As the title of Kent Beck’s book “Extreme Programming Explained: Embrace Change” highlights, change is at the heart in Agile software development. Agile techniques like XP and SCRUM focus on the people and how those people interact when they develop software rather than pre-scribing how this interaction will occur. This is done through continually allowing the team to review and improve the way it works to deliver software better and faster. In SCRUM the primary tool for instigating this change is the retrospective. I have taken part in many retrospectives both as a facilitator and participant and have found varying degrees of success. Issues include
· Denial by the majority that a problem exists
· Resistance to change as it is seen to ‘get in the way’ of delivering software
· Lack of commitment to making the agreed changes happen
· When changes have been implemented, the team slip-back into their old behaviours.
To address these issues I want borrow a tool from psychology called the Cycle of Change. It is used primarily in helping people with addictions but can apply to any change process. The cycle is illustrated below:

It proposes two key things
· there are several stages a person must go through before they successfully action and maintain lasting change (a stage cannot be missed).
· that change is cyclic, it can involve several tries before lasting change is implemented.

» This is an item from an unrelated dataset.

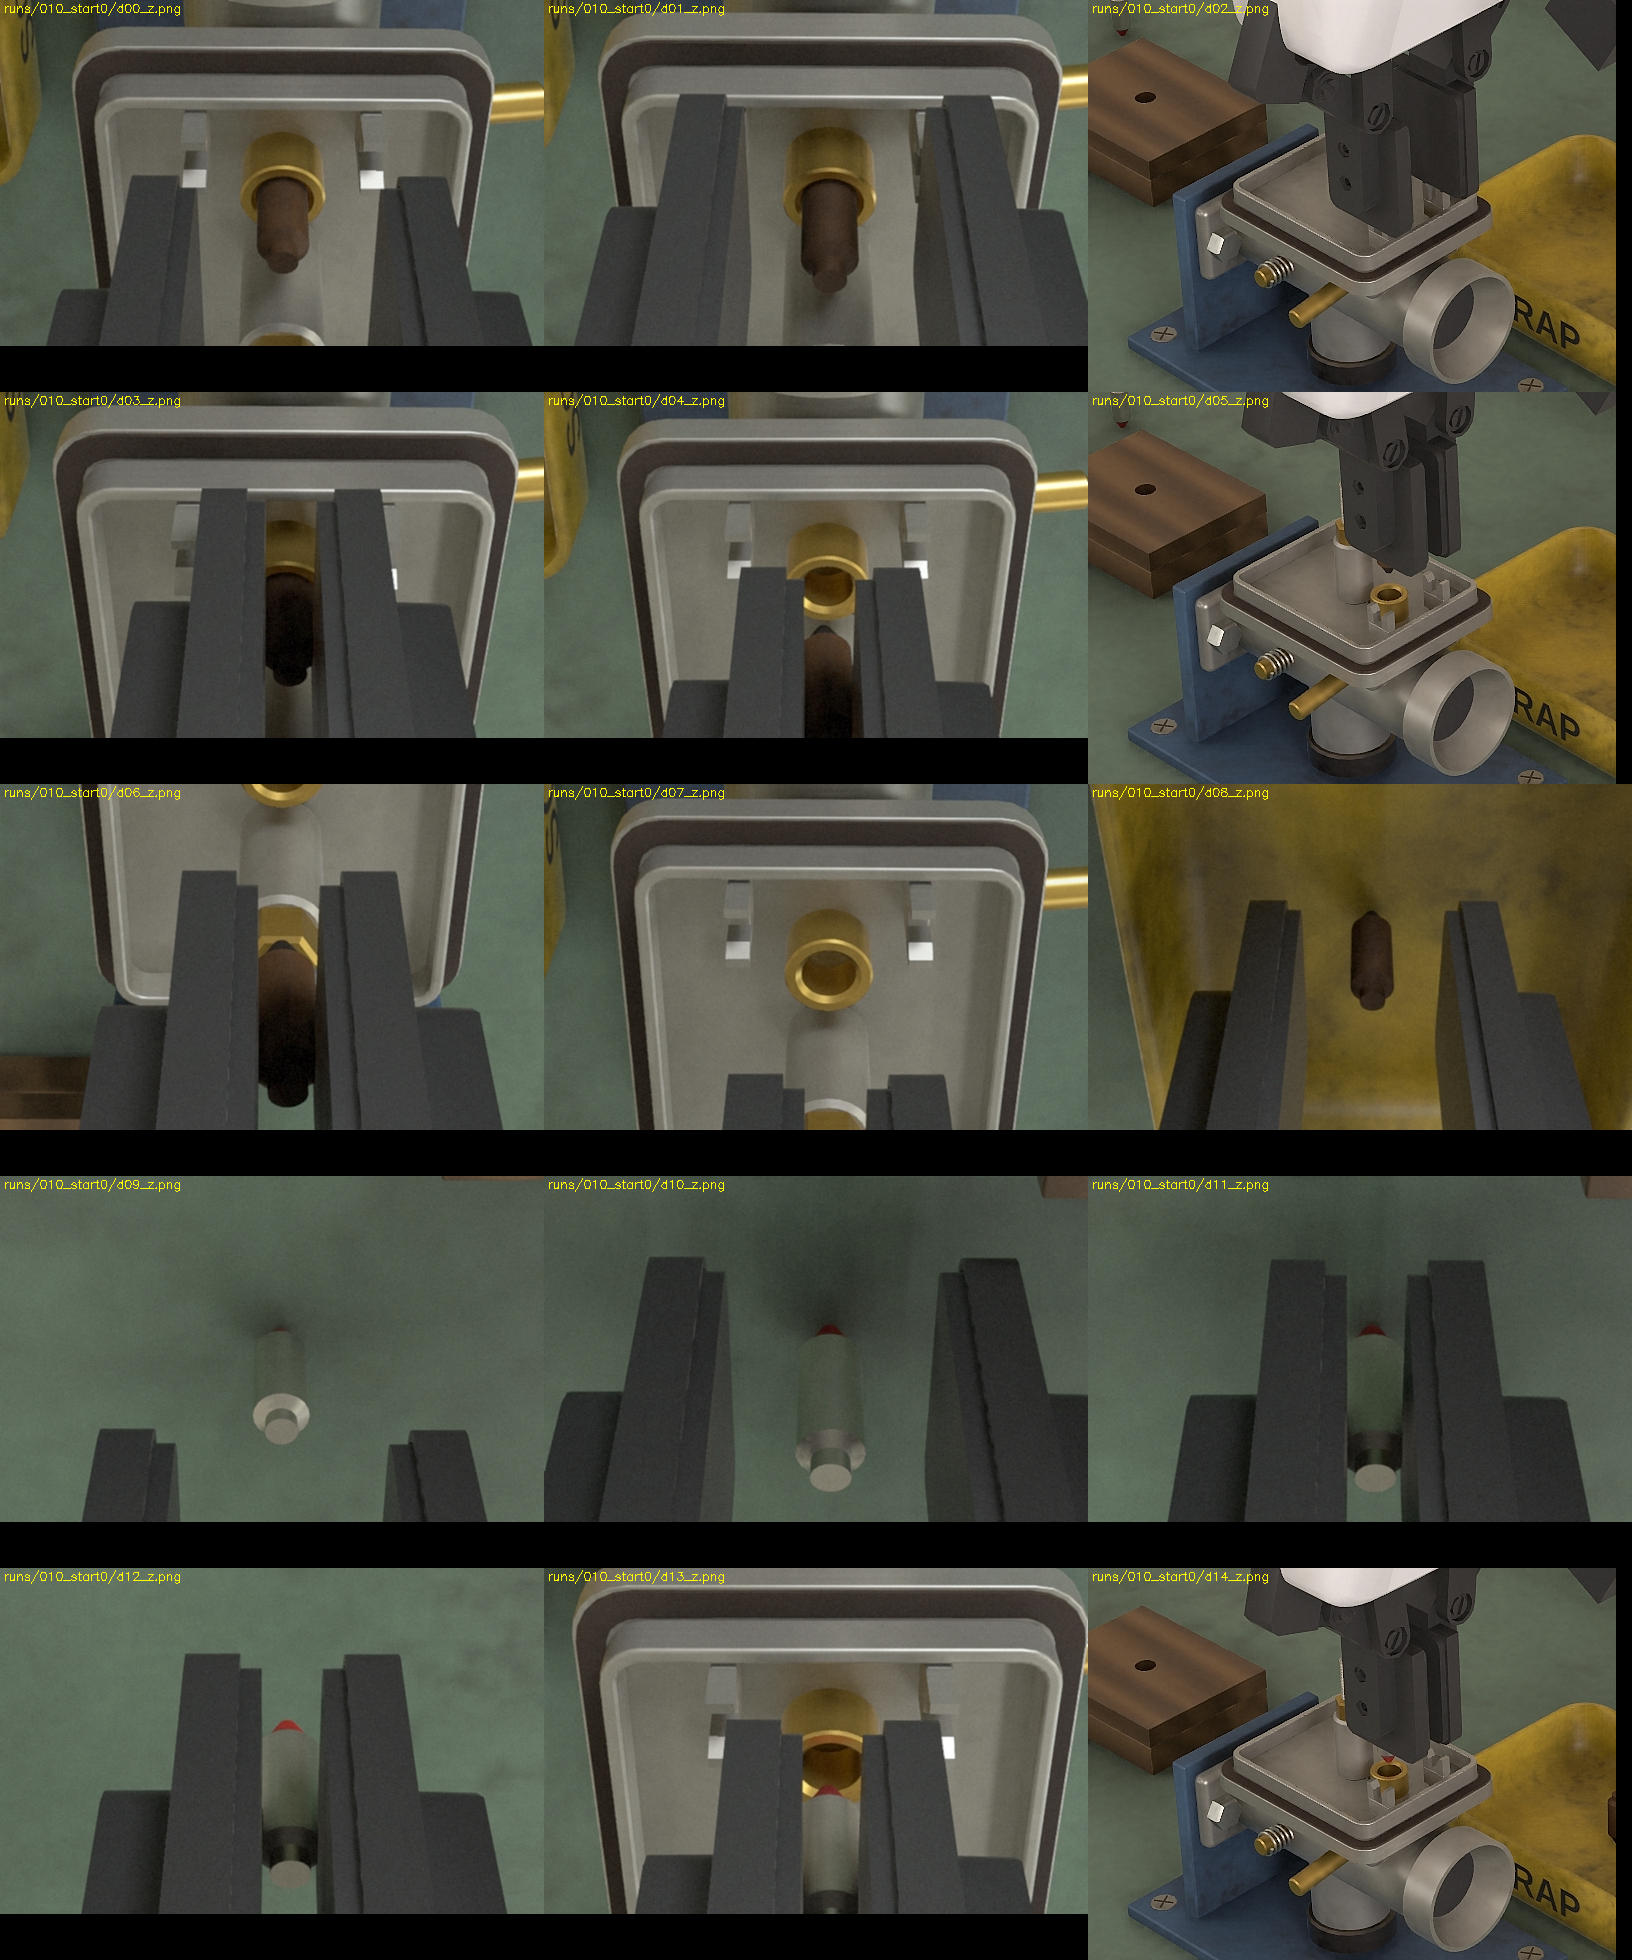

It is important to note that the techniques to move people from one stage to another are different depending on the current stage they are in. For example, offering solutions when a person in Pre-contemplation will not help whereas if they are in Determination this could be very productive. It is therefore very important to identify what stage a person is in when they are confronted with change.
Applying this to a team I have put together the following table that could help identify what stage the team is in and some approaches to dealing with the team to help them move to the next stage.
|
Stage |
Attitude |
Strategy |
|
Pre-contemplation |
Surprise, denial, excuses and scape-goating |
· Make aware of defensiveness
· Do not offer advice
· Gather information and feedback |
|
Contemplation |
Ambivalence, unsure of value of change |
· Do cost benefit analysis
· Create belief in teams ability to enact change |
|
Determination |
Motivated to change, questioning how to do it |
· Strike while the iron is hot!
· Articulate and discuss choices
· Derive action plan
· Identify metric(s) |
|
Action |
Implementing change |
· Cheer on
· Fully support the implementation |
|
Maintenance |
Sustaining change |
· Measure and review metrics regularly
· Set expectation that relapse is likely |
|
(Re)lapse |
Re-emergence of old habits, failure to hit metrics |
· Identify strategies to prevent relapse
· Avoid demoralisation
· Re-state consequences of not implementing the change |
|
Lasting Change |
Change has become habit |
|
I have found that retrospectives are very good at moving issues that are in Determination stage to the Action stage, but do not cope so well with moving teams through the other stages in the cycle. This tends to driven by the team deciding what issues they wish to deal with at the end of each sprint. These weaknesses could be addressed by ensuring that important issues are not forgotten about by highlighting them during subsequent retrospectives. Suggestion include
· Provide analysis to the team that demonstrates the need to change regarding issues where the team are in the Pre-contemplation or Contemplation stage
· Summarise performance against metrics to highlight potential relapse and reaffirm success for at least six months after the change has been implemented.
However try to avoid forcing a team to make a change. Change will not be effective if the team have not taken ownership for the change.